Nick Westcott / Jan 2021

Image: Shutterstock

 

“Britain is a great nation. But if it tries to act as a Great Power, it will soon cease to be even a great nation.” (Sir Henry Tizard, Government Chief Scientist’s advice to the Cabinet, 1946)

It is now generally recognised that Brexit turns previous British foreign policy on its head. Having relied on three pillars – a transatlantic security alliance, European economic integration, and close links with the Commonwealth and the developing world through historic links and a generous aid programme – the Brexit process has weakened or damaged all three. What will take their place?

The government has been touting a vision of ‘Global Britain’ as its alternative. But four years on from Brexit, little flesh has been put on the bare bones of this approach, and it seems unlikely that the eagerly awaited ‘Integrated Review’ of security, defence and foreign policy, postponed from last autumn to this spring, will pull a fully-grown rabbit from this hat.
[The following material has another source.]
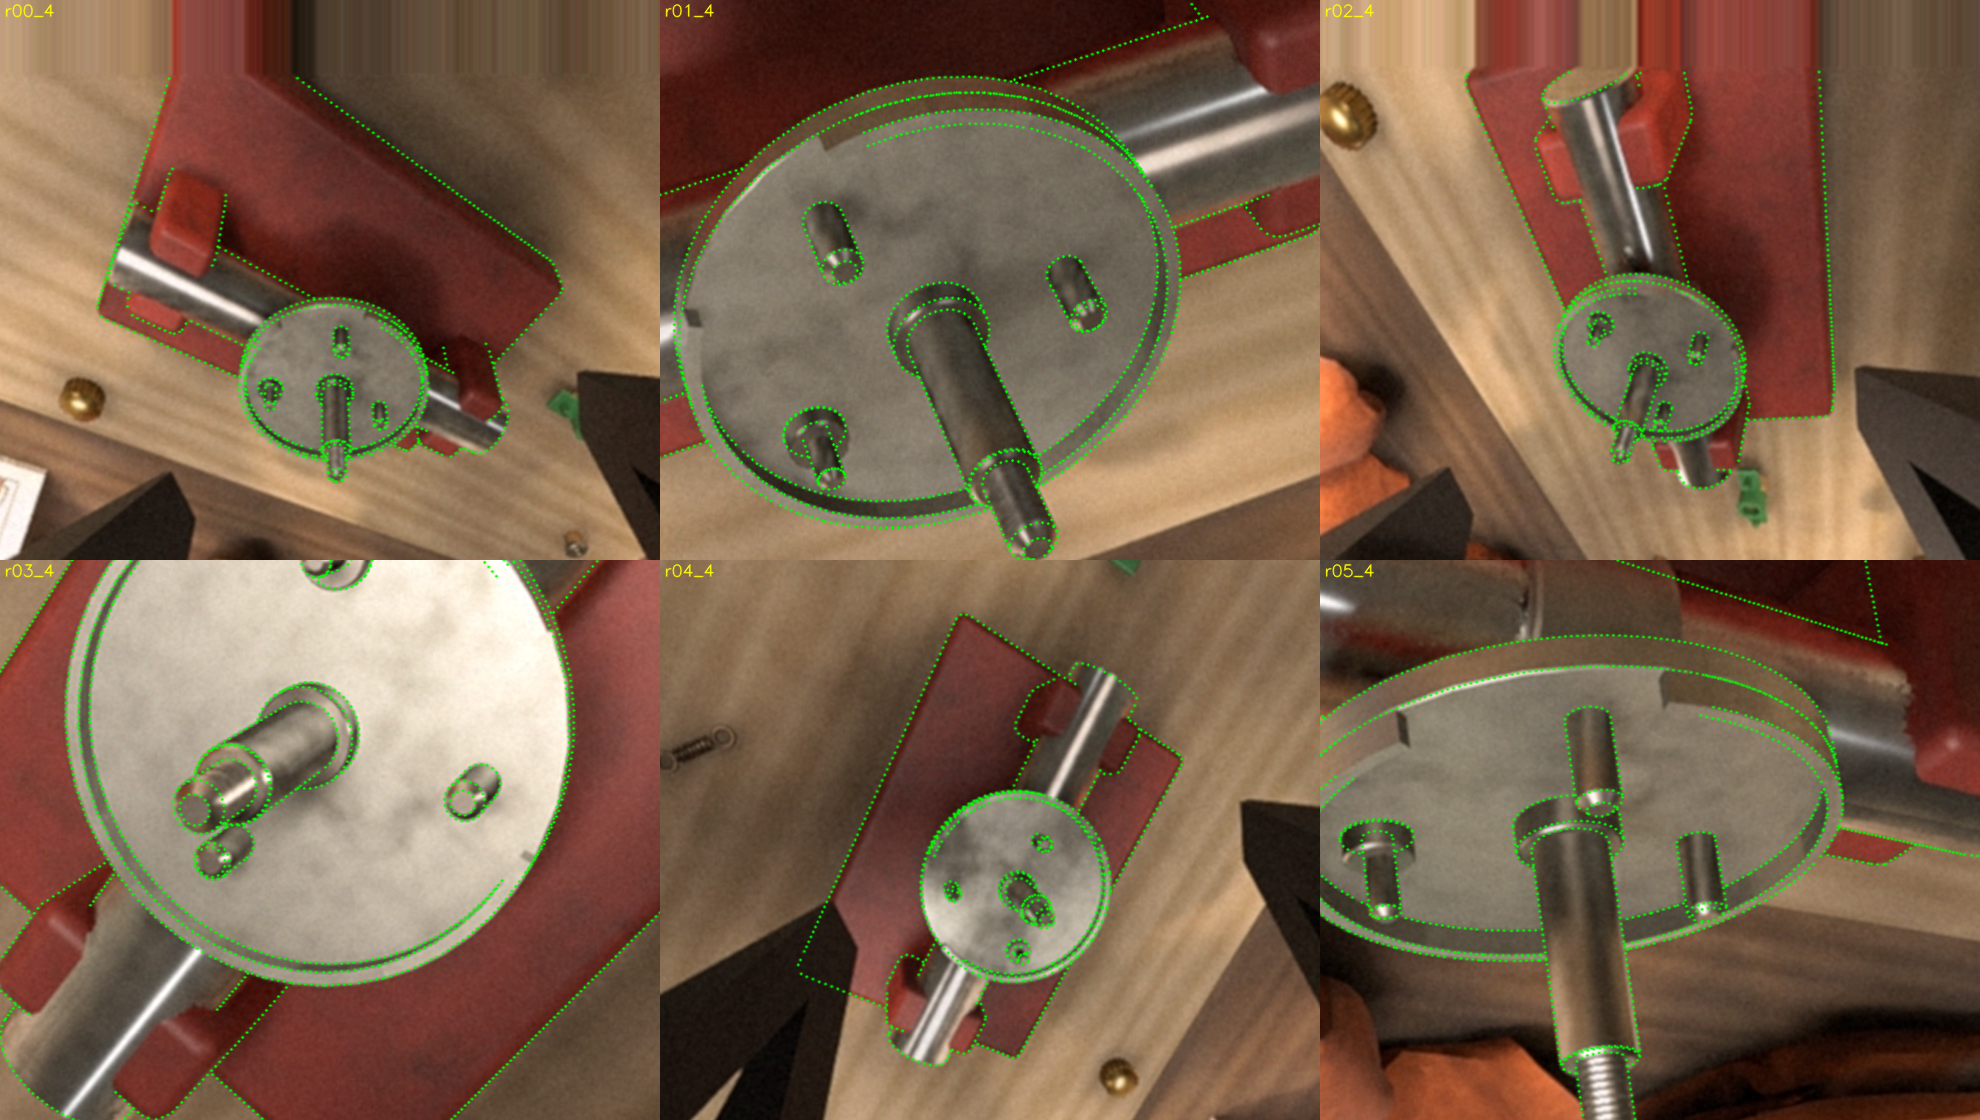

Instead, the conduct of the Brexit negotiations themselves and decisions already announced in advance of the Review give a clearer idea of where the government think they are heading. Both suggest they are inclined to put ideological and political positions ahead of any strategic assessment of the ‘British national interest’ – putting protection of ‘sovereignty’ before protection of the economy in the Trade and Cooperation Agreement with the EU, and putting aid cuts and tighter immigration rules before closer relations with the Commonwealth. This suggests that there is no longer a bipartisan consensus on the national interest, just a definition that brings it closer to the political interest of the party in power.

Three things are, however, already clear about the government’s post-Brexit approach.

Firstly, Brexit represents a pivot away from Europe, our neighbours, and towards the ‘Anglosphere’, essentially North America and Australasia. The boosting of the ‘Five Eyes’ intelligence alliance, the scrapping of British participation in the Erasmus and Galileo programmes and the rejection of any foreign policy coordination mechanism with the EU are relatively unequivocal. But this leaves out a lot of the world.

Secondly, the Foreign Secretary is insistent the UK will pursue a foreign policy based on principles, including the promotion of democracy and human rights through the ‘Magnitsky Act’ already introduced. The challenge comes in enforcing that without damaging the UK. If others cannot be brought on board, Britain risks being ignored, as for example its recent tough line on China has been weakened by the recent EU-China investment agreement.

Thirdly, the government is shifting resources from soft power to hard power, boosting defence spending and cutting amounts for aid, education and culture. Hard power counts, but is there for occasional use in a crisis (and its recent deployments in Iraq and Afghanistan cannot be said to have enhanced Britain’s reputation or its security). Soft power has less immediate impact, but is used ever day in every place to exercise Britain’s influence. It is striking how attacks on Britain’s Parliament, judiciary, the BBC and adherence to the international rule of law in the course of the Brexit debate has been noticed overseas and weakened Britain’s reputation.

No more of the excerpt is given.